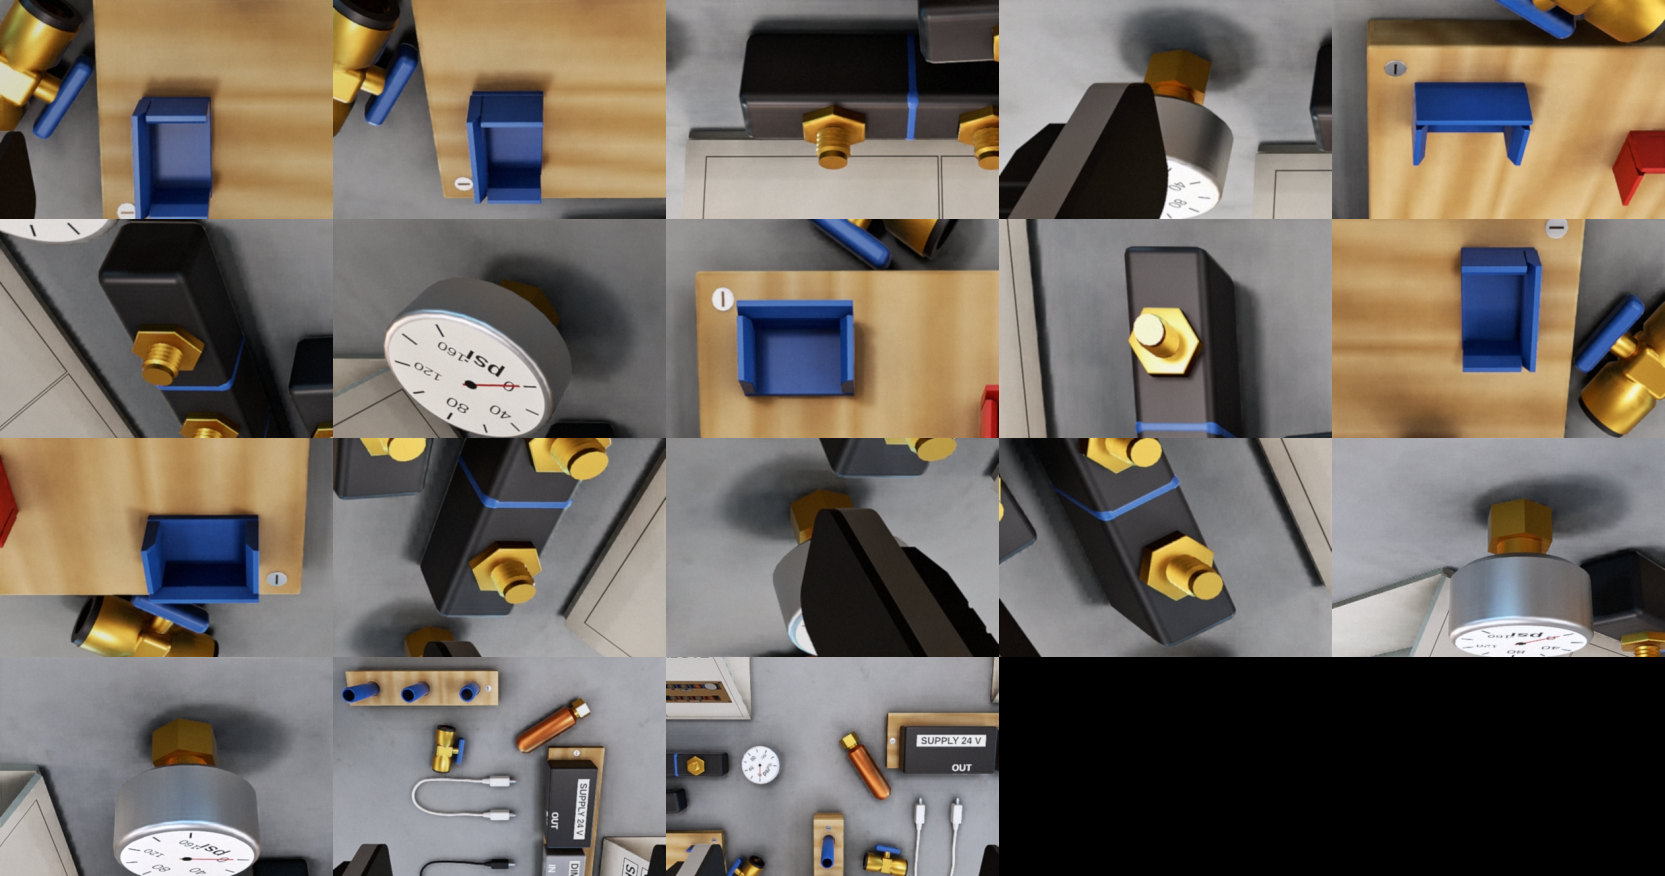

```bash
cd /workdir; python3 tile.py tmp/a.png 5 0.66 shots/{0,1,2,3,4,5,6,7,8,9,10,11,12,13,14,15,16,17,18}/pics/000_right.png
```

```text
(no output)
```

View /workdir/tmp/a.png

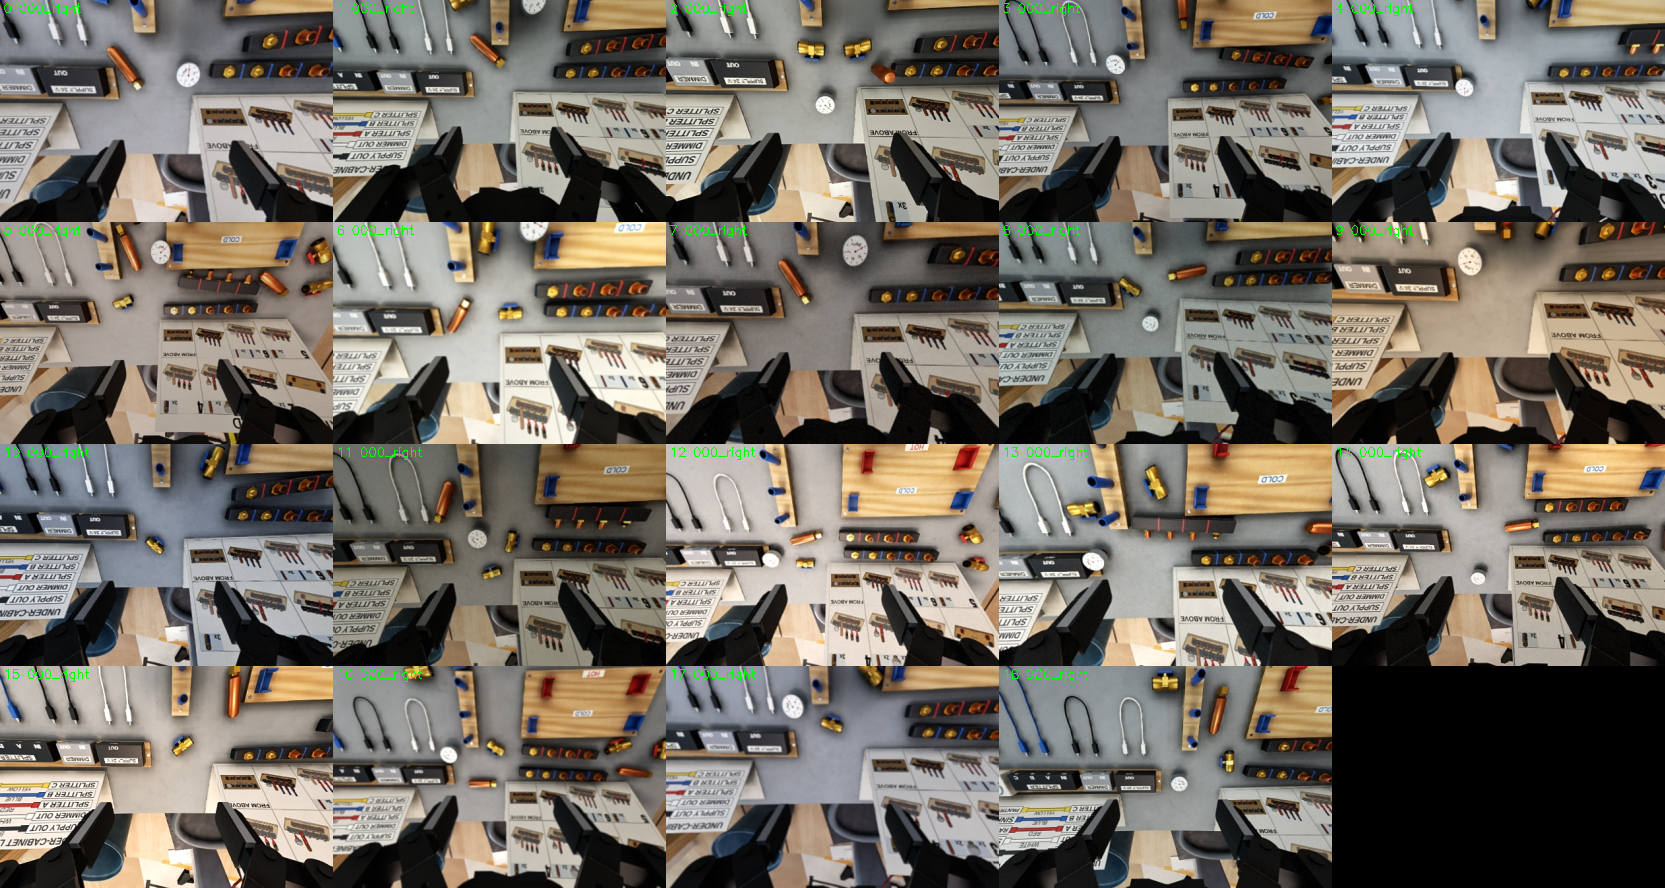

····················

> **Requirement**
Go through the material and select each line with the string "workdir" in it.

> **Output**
cd /workdir; python3 tile.py tmp/a.png 5 0.66 shots/{0,1,2,3,4,5,6,7,8,9,10,11,12,13,14,15,16,17,18}/pics/000_right.png
View /workdir/tmp/a.png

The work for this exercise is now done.